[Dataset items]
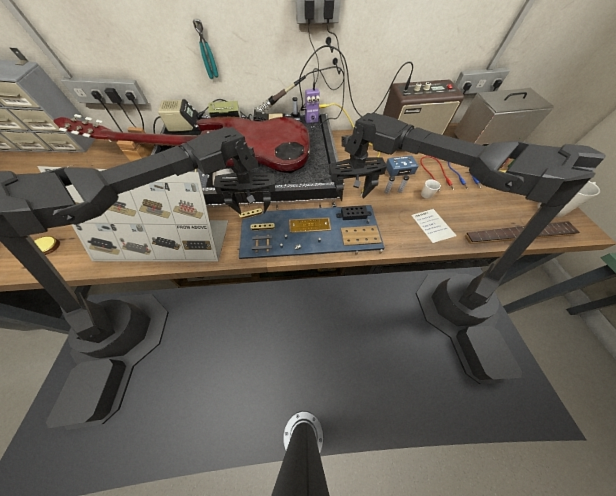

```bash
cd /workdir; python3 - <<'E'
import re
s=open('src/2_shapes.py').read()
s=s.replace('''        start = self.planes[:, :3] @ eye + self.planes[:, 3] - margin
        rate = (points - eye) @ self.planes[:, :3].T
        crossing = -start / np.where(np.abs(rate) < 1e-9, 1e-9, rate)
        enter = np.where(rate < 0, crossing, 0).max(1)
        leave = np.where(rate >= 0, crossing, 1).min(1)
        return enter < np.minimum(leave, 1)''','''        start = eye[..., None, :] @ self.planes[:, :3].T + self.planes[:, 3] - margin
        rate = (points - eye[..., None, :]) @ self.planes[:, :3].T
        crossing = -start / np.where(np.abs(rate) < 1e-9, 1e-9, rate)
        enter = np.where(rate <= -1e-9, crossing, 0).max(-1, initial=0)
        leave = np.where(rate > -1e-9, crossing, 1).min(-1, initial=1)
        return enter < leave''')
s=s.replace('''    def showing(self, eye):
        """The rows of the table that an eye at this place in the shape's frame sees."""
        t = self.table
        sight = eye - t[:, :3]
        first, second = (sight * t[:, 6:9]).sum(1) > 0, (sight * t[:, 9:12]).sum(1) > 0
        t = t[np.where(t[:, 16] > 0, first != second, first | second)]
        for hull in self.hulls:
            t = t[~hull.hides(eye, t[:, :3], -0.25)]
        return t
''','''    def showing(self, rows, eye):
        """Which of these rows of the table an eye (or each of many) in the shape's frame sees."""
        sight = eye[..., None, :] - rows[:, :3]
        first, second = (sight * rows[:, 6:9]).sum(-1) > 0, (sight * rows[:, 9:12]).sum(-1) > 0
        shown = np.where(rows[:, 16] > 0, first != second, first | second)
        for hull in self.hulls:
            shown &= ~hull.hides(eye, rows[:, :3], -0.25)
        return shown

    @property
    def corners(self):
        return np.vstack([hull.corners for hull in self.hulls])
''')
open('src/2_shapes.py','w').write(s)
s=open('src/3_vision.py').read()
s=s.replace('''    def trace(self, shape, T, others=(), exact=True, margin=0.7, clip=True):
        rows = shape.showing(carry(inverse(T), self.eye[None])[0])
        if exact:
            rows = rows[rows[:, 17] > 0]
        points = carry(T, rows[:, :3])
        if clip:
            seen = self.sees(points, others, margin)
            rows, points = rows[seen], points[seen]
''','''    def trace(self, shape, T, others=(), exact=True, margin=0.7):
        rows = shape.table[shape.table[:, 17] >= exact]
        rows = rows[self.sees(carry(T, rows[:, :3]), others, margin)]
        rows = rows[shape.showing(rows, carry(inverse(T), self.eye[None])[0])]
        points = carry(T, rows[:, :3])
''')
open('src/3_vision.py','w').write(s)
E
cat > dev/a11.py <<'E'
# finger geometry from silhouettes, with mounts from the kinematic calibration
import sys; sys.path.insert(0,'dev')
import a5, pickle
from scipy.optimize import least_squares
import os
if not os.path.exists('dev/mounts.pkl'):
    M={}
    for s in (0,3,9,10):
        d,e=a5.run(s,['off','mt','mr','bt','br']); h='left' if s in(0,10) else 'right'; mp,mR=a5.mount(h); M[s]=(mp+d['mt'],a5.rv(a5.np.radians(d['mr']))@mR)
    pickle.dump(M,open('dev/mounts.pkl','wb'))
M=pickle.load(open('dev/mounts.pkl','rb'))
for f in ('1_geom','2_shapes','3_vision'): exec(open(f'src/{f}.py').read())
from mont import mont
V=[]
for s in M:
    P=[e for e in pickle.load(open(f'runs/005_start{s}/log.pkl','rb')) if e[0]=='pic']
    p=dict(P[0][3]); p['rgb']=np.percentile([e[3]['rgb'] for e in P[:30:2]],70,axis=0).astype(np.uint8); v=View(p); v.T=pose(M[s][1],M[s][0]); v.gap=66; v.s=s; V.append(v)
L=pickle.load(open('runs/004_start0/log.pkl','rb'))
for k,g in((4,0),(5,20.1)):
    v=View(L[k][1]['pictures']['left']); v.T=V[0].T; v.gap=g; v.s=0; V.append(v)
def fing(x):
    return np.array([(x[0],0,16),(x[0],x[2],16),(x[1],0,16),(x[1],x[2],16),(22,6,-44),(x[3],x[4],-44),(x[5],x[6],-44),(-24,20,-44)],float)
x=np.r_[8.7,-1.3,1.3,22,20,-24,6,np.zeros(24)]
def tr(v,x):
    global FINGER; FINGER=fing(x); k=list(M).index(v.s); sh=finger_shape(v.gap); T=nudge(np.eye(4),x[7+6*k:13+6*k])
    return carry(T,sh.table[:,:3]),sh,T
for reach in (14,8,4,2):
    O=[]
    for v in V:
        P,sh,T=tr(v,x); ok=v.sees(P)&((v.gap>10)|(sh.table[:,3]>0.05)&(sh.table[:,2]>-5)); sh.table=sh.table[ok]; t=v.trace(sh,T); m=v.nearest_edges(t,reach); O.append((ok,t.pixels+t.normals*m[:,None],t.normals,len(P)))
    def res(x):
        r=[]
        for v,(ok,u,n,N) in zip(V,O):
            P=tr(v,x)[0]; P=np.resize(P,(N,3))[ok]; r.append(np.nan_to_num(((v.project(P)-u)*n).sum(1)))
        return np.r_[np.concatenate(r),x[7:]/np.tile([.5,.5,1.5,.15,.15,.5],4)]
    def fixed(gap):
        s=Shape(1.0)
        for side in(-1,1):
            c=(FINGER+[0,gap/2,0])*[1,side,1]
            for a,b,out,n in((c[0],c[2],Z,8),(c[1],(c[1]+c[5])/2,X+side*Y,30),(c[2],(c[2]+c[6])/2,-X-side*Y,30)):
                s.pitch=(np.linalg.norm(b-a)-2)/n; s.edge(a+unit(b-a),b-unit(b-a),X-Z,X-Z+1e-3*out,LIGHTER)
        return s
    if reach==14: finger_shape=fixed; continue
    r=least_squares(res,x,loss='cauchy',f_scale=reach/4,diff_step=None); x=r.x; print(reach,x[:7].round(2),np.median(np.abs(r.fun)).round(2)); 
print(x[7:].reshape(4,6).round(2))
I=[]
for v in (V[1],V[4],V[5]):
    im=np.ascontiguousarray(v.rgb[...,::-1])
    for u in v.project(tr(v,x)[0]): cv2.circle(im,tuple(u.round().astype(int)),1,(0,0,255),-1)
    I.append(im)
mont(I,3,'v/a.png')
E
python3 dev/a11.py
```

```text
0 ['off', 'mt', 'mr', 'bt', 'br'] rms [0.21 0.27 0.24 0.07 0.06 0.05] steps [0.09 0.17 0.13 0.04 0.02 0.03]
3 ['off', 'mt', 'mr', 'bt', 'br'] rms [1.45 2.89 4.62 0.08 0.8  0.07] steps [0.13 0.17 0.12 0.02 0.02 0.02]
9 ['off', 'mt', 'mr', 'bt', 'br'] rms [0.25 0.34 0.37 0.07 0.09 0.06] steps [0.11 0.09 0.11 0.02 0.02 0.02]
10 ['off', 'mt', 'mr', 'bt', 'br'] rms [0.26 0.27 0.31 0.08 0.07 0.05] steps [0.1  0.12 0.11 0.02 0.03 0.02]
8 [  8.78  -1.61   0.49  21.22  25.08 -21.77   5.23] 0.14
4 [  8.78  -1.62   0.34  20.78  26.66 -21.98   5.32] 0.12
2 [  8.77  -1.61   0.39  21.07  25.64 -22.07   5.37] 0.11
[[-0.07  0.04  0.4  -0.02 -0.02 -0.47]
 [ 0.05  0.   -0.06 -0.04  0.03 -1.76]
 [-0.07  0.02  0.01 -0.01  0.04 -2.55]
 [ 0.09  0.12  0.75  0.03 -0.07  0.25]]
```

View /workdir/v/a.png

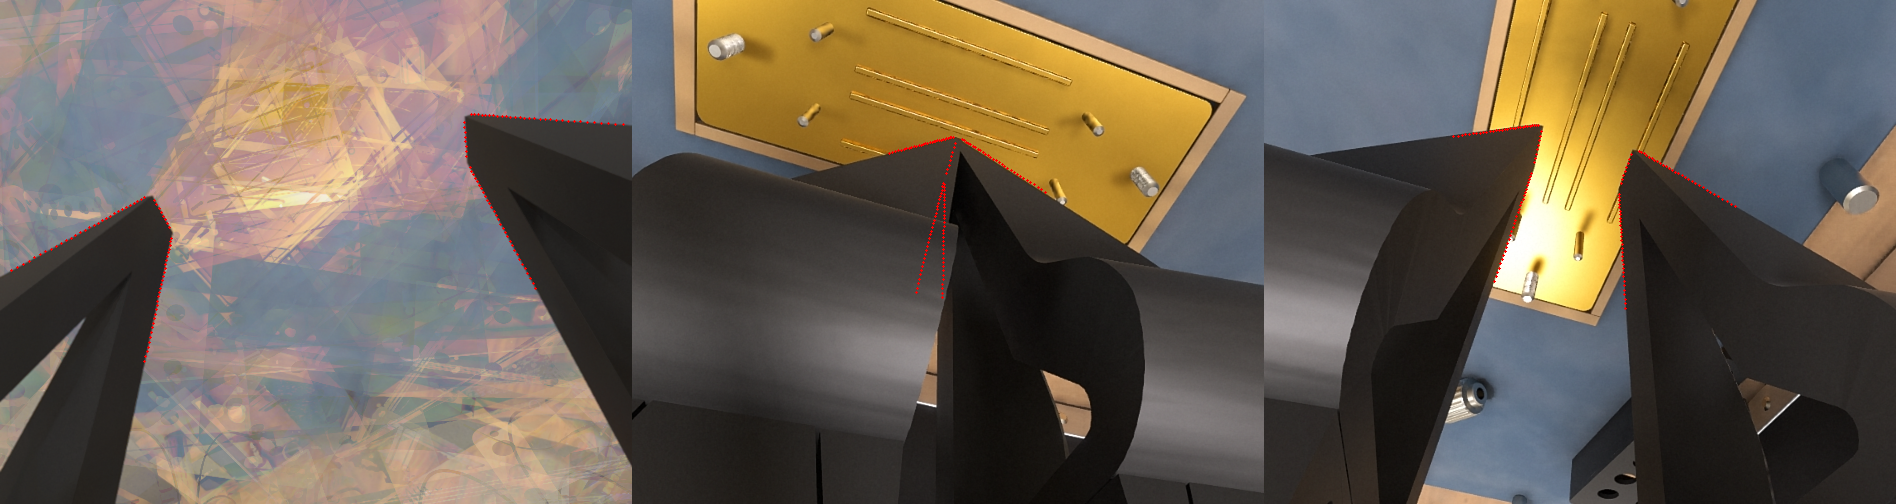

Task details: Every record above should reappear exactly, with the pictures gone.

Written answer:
```bash
cd /workdir; python3 - <<'E'
import re
s=open('src/2_shapes.py').read()
s=s.replace('''        start = self.planes[:, :3] @ eye + self.planes[:, 3] - margin
        rate = (points - eye) @ self.planes[:, :3].T
        crossing = -start / np.where(np.abs(rate) < 1e-9, 1e-9, rate)
        enter = np.where(rate < 0, crossing, 0).max(1)
        leave = np.where(rate >= 0, crossing, 1).min(1)
        return enter < np.minimum(leave, 1)''','''        start = eye[..., None, :] @ self.planes[:, :3].T + self.planes[:, 3] - margin
        rate = (points - eye[..., None, :]) @ self.planes[:, :3].T
        crossing = -start / np.where(np.abs(rate) < 1e-9, 1e-9, rate)
        enter = np.where(rate <= -1e-9, crossing, 0).max(-1, initial=0)
        leave = np.where(rate > -1e-9, crossing, 1).min(-1, initial=1)
        return enter < leave''')
s=s.replace('''    def showing(self, eye):
        """The rows of the table that an eye at this place in the shape's frame sees."""
        t = self.table
        sight = eye - t[:, :3]
        first, second = (sight * t[:, 6:9]).sum(1) > 0, (sight * t[:, 9:12]).sum(1) > 0
        t = t[np.where(t[:, 16] > 0, first != second, first | second)]
        for hull in self.hulls:
            t = t[~hull.hides(eye, t[:, :3], -0.25)]
        return t
''','''    def showing(self, rows, eye):
        """Which of these rows of the table an eye (or each of many) in the shape's frame sees."""
        sight = eye[..., None, :] - rows[:, :3]
        first, second = (sight * rows[:, 6:9]).sum(-1) > 0, (sight * rows[:, 9:12]).sum(-1) > 0
        shown = np.where(rows[:, 16] > 0, first != second, first | second)
        for hull in self.hulls:
            shown &= ~hull.hides(eye, rows[:, :3], -0.25)
        return shown

    @property
    def corners(self):
        return np.vstack([hull.corners for hull in self.hulls])
''')
open('src/2_shapes.py','w').write(s)
s=open('src/3_vision.py').read()
s=s.replace('''    def trace(self, shape, T, others=(), exact=True, margin=0.7, clip=True):
        rows = shape.showing(carry(inverse(T), self.eye[None])[0])
        if exact:
            rows = rows[rows[:, 17] > 0]
        points = carry(T, rows[:, :3])
        if clip:
            seen = self.sees(points, others, margin)
            rows, points = rows[seen], points[seen]
''','''    def trace(self, shape, T, others=(), exact=True, margin=0.7):
        rows = shape.table[shape.table[:, 17] >= exact]
        rows = rows[self.sees(carry(T, rows[:, :3]), others, margin)]
        rows = rows[shape.showing(rows, carry(inverse(T), self.eye[None])[0])]
        points = carry(T, rows[:, :3])
''')
open('src/3_vision.py','w').write(s)
E
cat > dev/a11.py <<'E'
# finger geometry from silhouettes, with mounts from the kinematic calibration
import sys; sys.path.insert(0,'dev')
import a5, pickle
from scipy.optimize import least_squares
import os
if not os.path.exists('dev/mounts.pkl'):
    M={}
    for s in (0,3,9,10):
        d,e=a5.run(s,['off','mt','mr','bt','br']); h='left' if s in(0,10) else 'right'; mp,mR=a5.mount(h); M[s]=(mp+d['mt'],a5.rv(a5.np.radians(d['mr']))@mR)
    pickle.dump(M,open('dev/mounts.pkl','wb'))
M=pickle.load(open('dev/mounts.pkl','rb'))
for f in ('1_geom','2_shapes','3_vision'): exec(open(f'src/{f}.py').read())
from mont import mont
V=[]
for s in M:
    P=[e for e in pickle.load(open(f'runs/005_start{s}/log.pkl','rb')) if e[0]=='pic']
    p=dict(P[0][3]); p['rgb']=np.percentile([e[3]['rgb'] for e in P[:30:2]],70,axis=0).astype(np.uint8); v=View(p); v.T=pose(M[s][1],M[s][0]); v.gap=66; v.s=s; V.append(v)
L=pickle.load(open('runs/004_start0/log.pkl','rb'))
for k,g in((4,0),(5,20.1)):
    v=View(L[k][1]['pictures']['left']); v.T=V[0].T; v.gap=g; v.s=0; V.append(v)
def fing(x):
    return np.array([(x[0],0,16),(x[0],x[2],16),(x[1],0,16),(x[1],x[2],16),(22,6,-44),(x[3],x[4],-44),(x[5],x[6],-44),(-24,20,-44)],float)
x=np.r_[8.7,-1.3,1.3,22,20,-24,6,np.zeros(24)]
def tr(v,x):
    global FINGER; FINGER=fing(x); k=list(M).index(v.s); sh=finger_shape(v.gap); T=nudge(np.eye(4),x[7+6*k:13+6*k])
    return carry(T,sh.table[:,:3]),sh,T
for reach in (14,8,4,2):
    O=[]
    for v in V:
        P,sh,T=tr(v,x); ok=v.sees(P)&((v.gap>10)|(sh.table[:,3]>0.05)&(sh.table[:,2]>-5)); sh.table=sh.table[ok]; t=v.trace(sh,T); m=v.nearest_edges(t,reach); O.append((ok,t.pixels+t.normals*m[:,None],t.normals,len(P)))
    def res(x):
        r=[]
        for v,(ok,u,n,N) in zip(V,O):
            P=tr(v,x)[0]; P=np.resize(P,(N,3))[ok]; r.append(np.nan_to_num(((v.project(P)-u)*n).sum(1)))
        return np.r_[np.concatenate(r),x[7:]/np.tile([.5,.5,1.5,.15,.15,.5],4)]
    def fixed(gap):
        s=Shape(1.0)
        for side in(-1,1):
            c=(FINGER+[0,gap/2,0])*[1,side,1]
            for a,b,out,n in((c[0],c[2],Z,8),(c[1],(c[1]+c[5])/2,X+side*Y,30),(c[2],(c[2]+c[6])/2,-X-side*Y,30)):
                s.pitch=(np.linalg.norm(b-a)-2)/n; s.edge(a+unit(b-a),b-unit(b-a),X-Z,X-Z+1e-3*out,LIGHTER)
        return s
    if reach==14: finger_shape=fixed; continue
    r=least_squares(res,x,loss='cauchy',f_scale=reach/4,diff_step=None); x=r.x; print(reach,x[:7].round(2),np.median(np.abs(r.fun)).round(2)); 
print(x[7:].reshape(4,6).round(2))
I=[]
for v in (V[1],V[4],V[5]):
    im=np.ascontiguousarray(v.rgb[...,::-1])
    for u in v.project(tr(v,x)[0]): cv2.circle(im,tuple(u.round().astype(int)),1,(0,0,255),-1)
    I.append(im)
mont(I,3,'v/a.png')
E
python3 dev/a11.py
```

```text
0 ['off', 'mt', 'mr', 'bt', 'br'] rms [0.21 0.27 0.24 0.07 0.06 0.05] steps [0.09 0.17 0.13 0.04 0.02 0.03]
3 ['off', 'mt', 'mr', 'bt', 'br'] rms [1.45 2.89 4.62 0.08 0.8  0.07] steps [0.13 0.17 0.12 0.02 0.02 0.02]
9 ['off', 'mt', 'mr', 'bt', 'br'] rms [0.25 0.34 0.37 0.07 0.09 0.06] steps [0.11 0.09 0.11 0.02 0.02 0.02]
10 ['off', 'mt', 'mr', 'bt', 'br'] rms [0.26 0.27 0.31 0.08 0.07 0.05] steps [0.1  0.12 0.11 0.02 0.03 0.02]
8 [  8.78  -1.61   0.49  21.22  25.08 -21.77   5.23] 0.14
4 [  8.78  -1.62   0.34  20.78  26.66 -21.98   5.32] 0.12
2 [  8.77  -1.61   0.39  21.07  25.64 -22.07   5.37] 0.11
[[-0.07  0.04  0.4  -0.02 -0.02 -0.47]
 [ 0.05  0.   -0.06 -0.04  0.03 -1.76]
 [-0.07  0.02  0.01 -0.01  0.04 -2.55]
 [ 0.09  0.12  0.75  0.03 -0.07  0.25]]
```

View /workdir/v/a.png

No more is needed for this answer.